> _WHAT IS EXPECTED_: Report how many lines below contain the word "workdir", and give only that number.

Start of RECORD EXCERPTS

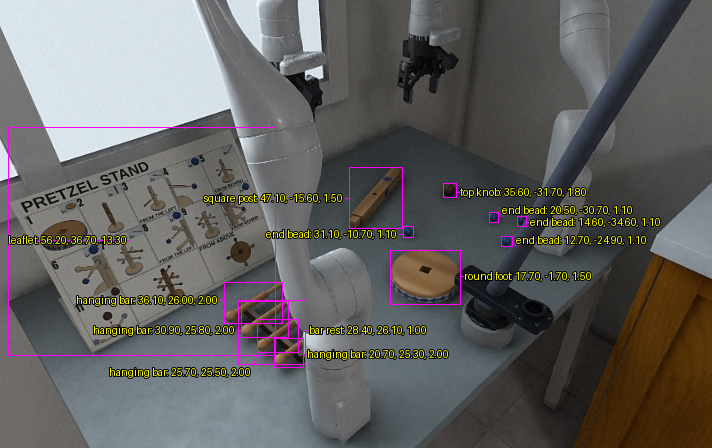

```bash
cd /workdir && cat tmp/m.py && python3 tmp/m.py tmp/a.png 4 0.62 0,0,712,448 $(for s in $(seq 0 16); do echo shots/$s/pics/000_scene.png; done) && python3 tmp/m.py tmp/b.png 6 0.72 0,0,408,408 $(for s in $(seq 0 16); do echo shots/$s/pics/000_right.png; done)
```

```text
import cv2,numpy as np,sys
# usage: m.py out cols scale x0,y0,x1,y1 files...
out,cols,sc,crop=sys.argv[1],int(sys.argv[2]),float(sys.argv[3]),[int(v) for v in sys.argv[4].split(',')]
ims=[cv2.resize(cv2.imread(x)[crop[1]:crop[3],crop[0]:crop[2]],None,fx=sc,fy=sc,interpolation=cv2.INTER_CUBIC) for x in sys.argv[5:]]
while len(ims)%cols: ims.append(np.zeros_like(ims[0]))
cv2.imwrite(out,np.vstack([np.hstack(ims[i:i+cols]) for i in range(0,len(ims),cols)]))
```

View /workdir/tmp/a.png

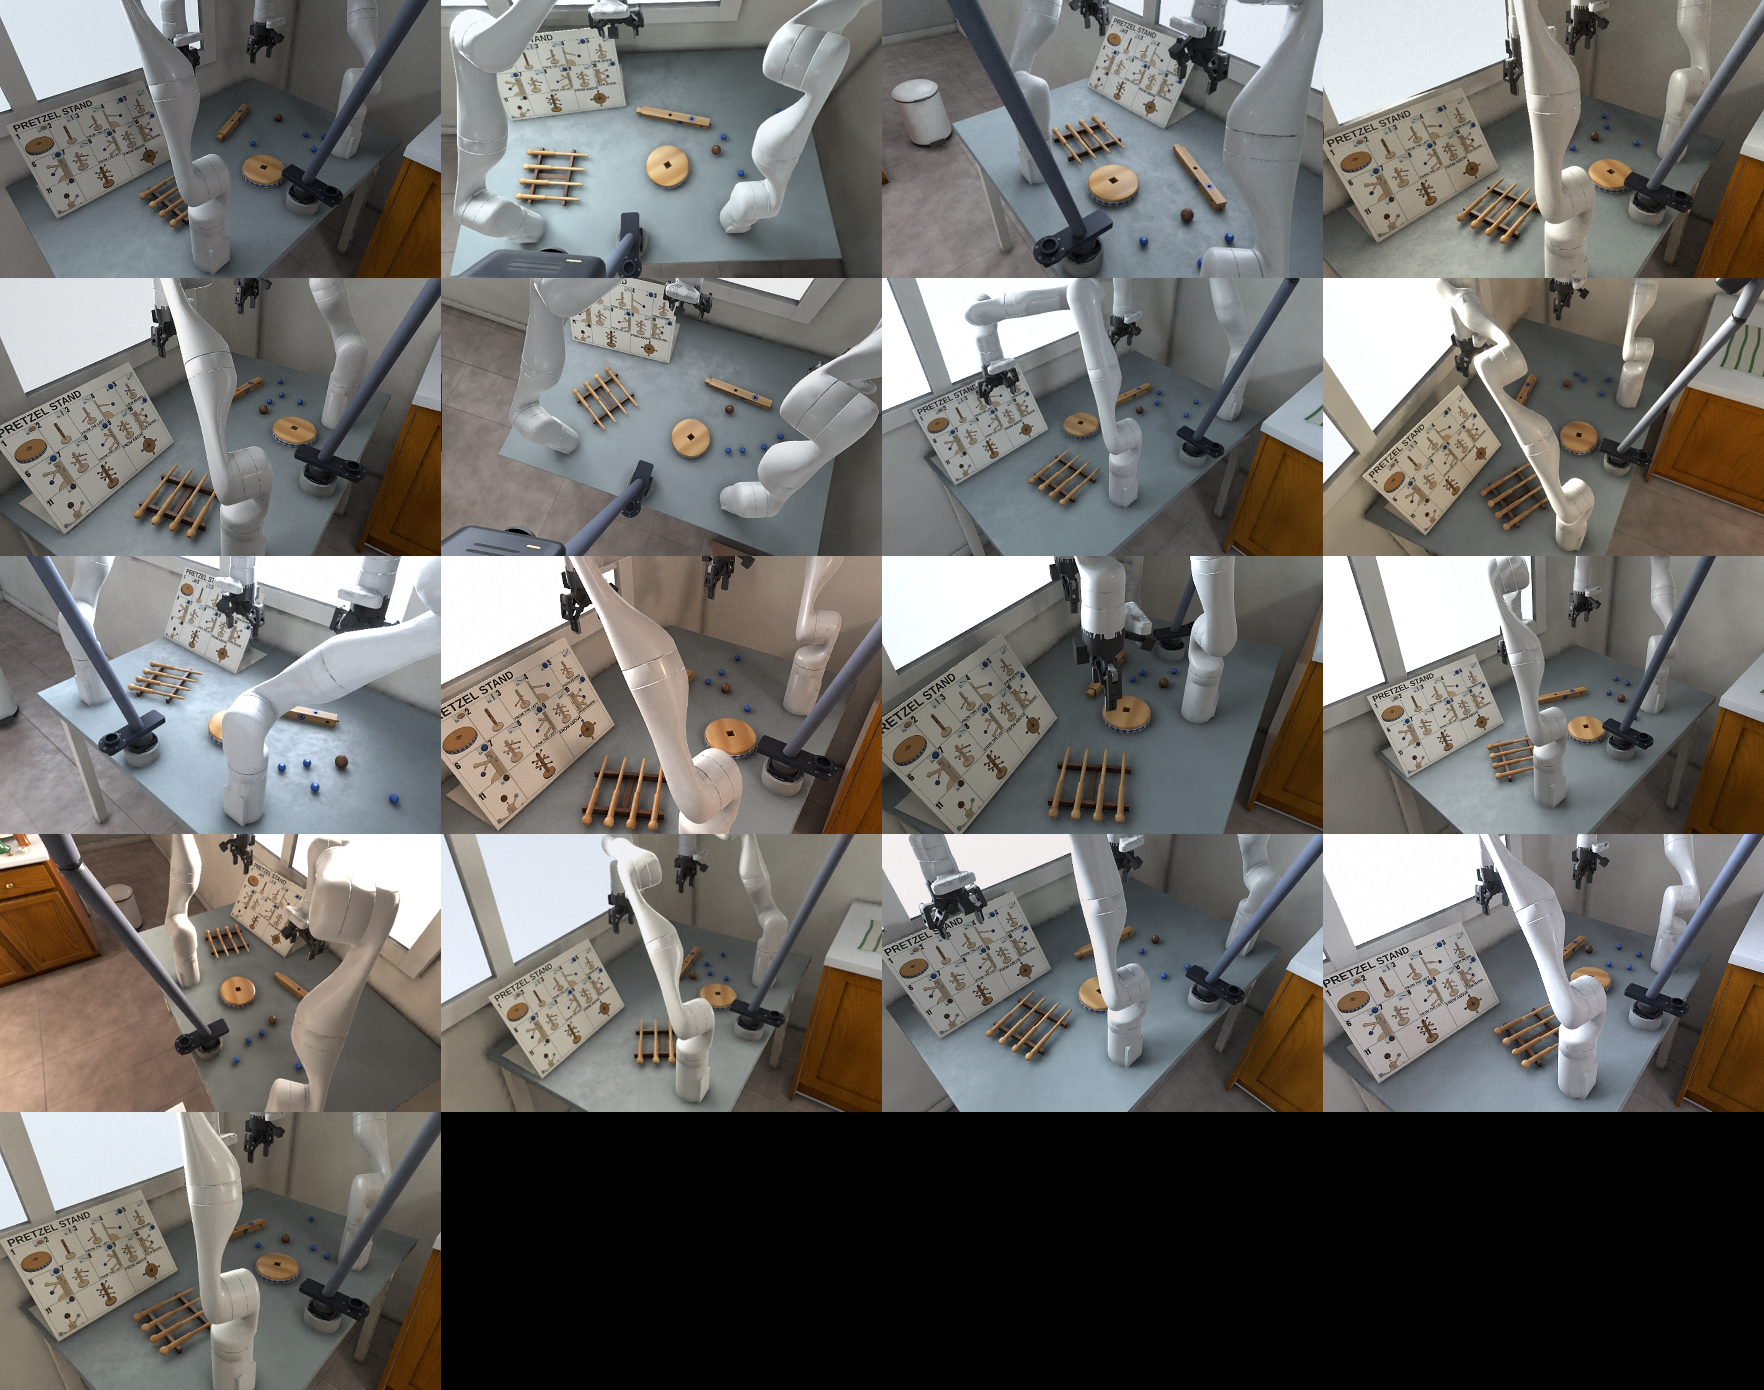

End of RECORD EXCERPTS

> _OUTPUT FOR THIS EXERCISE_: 2